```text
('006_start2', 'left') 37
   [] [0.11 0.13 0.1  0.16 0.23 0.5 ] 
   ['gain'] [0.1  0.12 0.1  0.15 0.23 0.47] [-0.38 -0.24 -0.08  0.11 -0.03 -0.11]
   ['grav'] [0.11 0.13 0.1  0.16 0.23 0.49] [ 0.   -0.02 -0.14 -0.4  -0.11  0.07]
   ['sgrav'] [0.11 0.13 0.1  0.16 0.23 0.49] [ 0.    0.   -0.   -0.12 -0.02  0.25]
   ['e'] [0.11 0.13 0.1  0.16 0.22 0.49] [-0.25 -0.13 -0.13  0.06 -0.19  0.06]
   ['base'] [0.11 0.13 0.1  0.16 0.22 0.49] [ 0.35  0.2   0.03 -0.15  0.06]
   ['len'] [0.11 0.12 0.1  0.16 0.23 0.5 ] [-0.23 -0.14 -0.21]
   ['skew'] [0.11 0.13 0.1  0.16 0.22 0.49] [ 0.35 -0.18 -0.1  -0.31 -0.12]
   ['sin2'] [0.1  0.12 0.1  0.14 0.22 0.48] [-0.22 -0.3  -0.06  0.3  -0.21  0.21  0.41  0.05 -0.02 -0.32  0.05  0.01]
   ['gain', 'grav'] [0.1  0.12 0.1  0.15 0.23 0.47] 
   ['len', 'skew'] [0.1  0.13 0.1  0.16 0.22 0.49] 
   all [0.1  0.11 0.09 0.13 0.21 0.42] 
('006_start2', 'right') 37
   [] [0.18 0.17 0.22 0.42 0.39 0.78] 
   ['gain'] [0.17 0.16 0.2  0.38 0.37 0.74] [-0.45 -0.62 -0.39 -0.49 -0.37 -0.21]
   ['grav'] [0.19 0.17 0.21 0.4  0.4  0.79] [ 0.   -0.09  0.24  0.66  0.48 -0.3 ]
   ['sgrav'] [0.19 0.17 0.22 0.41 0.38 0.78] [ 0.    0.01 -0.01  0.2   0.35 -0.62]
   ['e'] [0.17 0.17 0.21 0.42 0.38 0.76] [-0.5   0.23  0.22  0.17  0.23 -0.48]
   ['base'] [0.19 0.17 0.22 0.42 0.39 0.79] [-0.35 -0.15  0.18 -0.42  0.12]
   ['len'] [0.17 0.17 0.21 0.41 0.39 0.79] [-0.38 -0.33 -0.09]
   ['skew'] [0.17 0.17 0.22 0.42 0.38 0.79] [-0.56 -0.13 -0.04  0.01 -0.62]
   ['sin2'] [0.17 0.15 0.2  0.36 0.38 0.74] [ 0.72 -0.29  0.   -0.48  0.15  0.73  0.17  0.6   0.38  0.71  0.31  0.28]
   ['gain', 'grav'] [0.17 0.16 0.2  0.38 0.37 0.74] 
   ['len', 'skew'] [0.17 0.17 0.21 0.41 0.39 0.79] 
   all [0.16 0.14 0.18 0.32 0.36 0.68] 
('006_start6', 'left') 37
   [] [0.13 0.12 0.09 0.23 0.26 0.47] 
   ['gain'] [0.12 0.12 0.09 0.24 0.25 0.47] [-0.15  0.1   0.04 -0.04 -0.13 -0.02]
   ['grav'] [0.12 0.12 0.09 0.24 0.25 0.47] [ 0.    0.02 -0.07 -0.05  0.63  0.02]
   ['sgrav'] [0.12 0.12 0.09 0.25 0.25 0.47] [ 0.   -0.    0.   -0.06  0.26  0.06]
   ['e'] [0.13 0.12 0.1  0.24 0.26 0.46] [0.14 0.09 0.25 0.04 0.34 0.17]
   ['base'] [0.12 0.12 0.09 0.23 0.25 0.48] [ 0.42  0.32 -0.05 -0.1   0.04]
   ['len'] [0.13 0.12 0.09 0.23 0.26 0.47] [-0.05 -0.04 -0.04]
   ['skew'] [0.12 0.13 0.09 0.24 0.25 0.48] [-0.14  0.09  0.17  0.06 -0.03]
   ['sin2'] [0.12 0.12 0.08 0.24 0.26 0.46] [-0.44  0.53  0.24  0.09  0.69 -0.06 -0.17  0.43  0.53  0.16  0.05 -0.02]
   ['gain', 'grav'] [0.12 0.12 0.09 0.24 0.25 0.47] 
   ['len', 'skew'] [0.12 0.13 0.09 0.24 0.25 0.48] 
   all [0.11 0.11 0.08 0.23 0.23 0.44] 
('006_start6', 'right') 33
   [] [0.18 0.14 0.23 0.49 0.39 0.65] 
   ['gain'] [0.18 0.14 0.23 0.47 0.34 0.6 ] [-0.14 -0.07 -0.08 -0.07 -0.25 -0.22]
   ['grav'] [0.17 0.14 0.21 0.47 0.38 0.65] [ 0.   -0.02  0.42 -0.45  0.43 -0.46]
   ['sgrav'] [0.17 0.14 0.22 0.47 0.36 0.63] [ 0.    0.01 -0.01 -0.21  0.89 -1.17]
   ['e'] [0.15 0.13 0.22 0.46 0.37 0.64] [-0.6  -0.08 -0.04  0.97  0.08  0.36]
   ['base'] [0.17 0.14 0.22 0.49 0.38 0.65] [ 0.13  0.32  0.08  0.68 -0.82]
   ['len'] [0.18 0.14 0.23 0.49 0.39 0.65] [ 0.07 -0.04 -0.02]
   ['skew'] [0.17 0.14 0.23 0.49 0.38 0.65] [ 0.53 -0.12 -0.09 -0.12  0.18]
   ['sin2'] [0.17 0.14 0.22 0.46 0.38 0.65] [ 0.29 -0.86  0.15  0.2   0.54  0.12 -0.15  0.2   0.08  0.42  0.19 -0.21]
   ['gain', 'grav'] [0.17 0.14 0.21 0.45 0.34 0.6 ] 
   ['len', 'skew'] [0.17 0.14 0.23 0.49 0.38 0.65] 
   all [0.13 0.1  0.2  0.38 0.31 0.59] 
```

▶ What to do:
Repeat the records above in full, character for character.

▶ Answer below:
```text
('006_start2', 'left') 37
   [] [0.11 0.13 0.1  0.16 0.23 0.5 ] 
   ['gain'] [0.1  0.12 0.1  0.15 0.23 0.47] [-0.38 -0.24 -0.08  0.11 -0.03 -0.11]
   ['grav'] [0.11 0.13 0.1  0.16 0.23 0.49] [ 0.   -0.02 -0.14 -0.4  -0.11  0.07]
   ['sgrav'] [0.11 0.13 0.1  0.16 0.23 0.49] [ 0.    0.   -0.   -0.12 -0.02  0.25]
   ['e'] [0.11 0.13 0.1  0.16 0.22 0.49] [-0.25 -0.13 -0.13  0.06 -0.19  0.06]
   ['base'] [0.11 0.13 0.1  0.16 0.22 0.49] [ 0.35  0.2   0.03 -0.15  0.06]
   ['len'] [0.11 0.12 0.1  0.16 0.23 0.5 ] [-0.23 -0.14 -0.21]
   ['skew'] [0.11 0.13 0.1  0.16 0.22 0.49] [ 0.35 -0.18 -0.1  -0.31 -0.12]
   ['sin2'] [0.1  0.12 0.1  0.14 0.22 0.48] [-0.22 -0.3  -0.06  0.3  -0.21  0.21  0.41  0.05 -0.02 -0.32  0.05  0.01]
   ['gain', 'grav'] [0.1  0.12 0.1  0.15 0.23 0.47] 
   ['len', 'skew'] [0.1  0.13 0.1  0.16 0.22 0.49] 
   all [0.1  0.11 0.09 0.13 0.21 0.42] 
('006_start2', 'right') 37
   [] [0.18 0.17 0.22 0.42 0.39 0.78] 
   ['gain'] [0.17 0.16 0.2  0.38 0.37 0.74] [-0.45 -0.62 -0.39 -0.49 -0.37 -0.21]
   ['grav'] [0.19 0.17 0.21 0.4  0.4  0.79] [ 0.   -0.09  0.24  0.66  0.48 -0.3 ]
   ['sgrav'] [0.19 0.17 0.22 0.41 0.38 0.78] [ 0.    0.01 -0.01  0.2   0.35 -0.62]
   ['e'] [0.17 0.17 0.21 0.42 0.38 0.76] [-0.5   0.23  0.22  0.17  0.23 -0.48]
   ['base'] [0.19 0.17 0.22 0.42 0.39 0.79] [-0.35 -0.15  0.18 -0.42  0.12]
   ['len'] [0.17 0.17 0.21 0.41 0.39 0.79] [-0.38 -0.33 -0.09]
   ['skew'] [0.17 0.17 0.22 0.42 0.38 0.79] [-0.56 -0.13 -0.04  0.01 -0.62]
   ['sin2'] [0.17 0.15 0.2  0.36 0.38 0.74] [ 0.72 -0.29  0.   -0.48  0.15  0.73  0.17  0.6   0.38  0.71  0.31  0.28]
   ['gain', 'grav'] [0.17 0.16 0.2  0.38 0.37 0.74] 
   ['len', 'skew'] [0.17 0.17 0.21 0.41 0.39 0.79] 
   all [0.16 0.14 0.18 0.32 0.36 0.68] 
('006_start6', 'left') 37
   [] [0.13 0.12 0.09 0.23 0.26 0.47] 
   ['gain'] [0.12 0.12 0.09 0.24 0.25 0.47] [-0.15  0.1   0.04 -0.04 -0.13 -0.02]
   ['grav'] [0.12 0.12 0.09 0.24 0.25 0.47] [ 0.    0.02 -0.07 -0.05  0.63  0.02]
   ['sgrav'] [0.12 0.12 0.09 0.25 0.25 0.47] [ 0.   -0.    0.   -0.06  0.26  0.06]
   ['e'] [0.13 0.12 0.1  0.24 0.26 0.46] [0.14 0.09 0.25 0.04 0.34 0.17]
   ['base'] [0.12 0.12 0.09 0.23 0.25 0.48] [ 0.42  0.32 -0.05 -0.1   0.04]
   ['len'] [0.13 0.12 0.09 0.23 0.26 0.47] [-0.05 -0.04 -0.04]
   ['skew'] [0.12 0.13 0.09 0.24 0.25 0.48] [-0.14  0.09  0.17  0.06 -0.03]
   ['sin2'] [0.12 0.12 0.08 0.24 0.26 0.46] [-0.44  0.53  0.24  0.09  0.69 -0.06 -0.17  0.43  0.53  0.16  0.05 -0.02]
   ['gain', 'grav'] [0.12 0.12 0.09 0.24 0.25 0.47] 
   ['len', 'skew'] [0.12 0.13 0.09 0.24 0.25 0.48] 
   all [0.11 0.11 0.08 0.23 0.23 0.44] 
('006_start6', 'right') 33
   [] [0.18 0.14 0.23 0.49 0.39 0.65] 
   ['gain'] [0.18 0.14 0.23 0.47 0.34 0.6 ] [-0.14 -0.07 -0.08 -0.07 -0.25 -0.22]
   ['grav'] [0.17 0.14 0.21 0.47 0.38 0.65] [ 0.   -0.02  0.42 -0.45  0.43 -0.46]
   ['sgrav'] [0.17 0.14 0.22 0.47 0.36 0.63] [ 0.    0.01 -0.01 -0.21  0.89 -1.17]
   ['e'] [0.15 0.13 0.22 0.46 0.37 0.64] [-0.6  -0.08 -0.04  0.97  0.08  0.36]
   ['base'] [0.17 0.14 0.22 0.49 0.38 0.65] [ 0.13  0.32  0.08  0.68 -0.82]
   ['len'] [0.18 0.14 0.23 0.49 0.39 0.65] [ 0.07 -0.04 -0.02]
   ['skew'] [0.17 0.14 0.23 0.49 0.38 0.65] [ 0.53 -0.12 -0.09 -0.12  0.18]
   ['sin2'] [0.17 0.14 0.22 0.46 0.38 0.65] [ 0.29 -0.86  0.15  0.2   0.54  0.12 -0.15  0.2   0.08  0.42  0.19 -0.21]
   ['gain', 'grav'] [0.17 0.14 0.21 0.45 0.34 0.6 ] 
   ['len', 'skew'] [0.17 0.14 0.23 0.49 0.38 0.65] 
   all [0.13 0.1  0.2  0.38 0.31 0.59] 
```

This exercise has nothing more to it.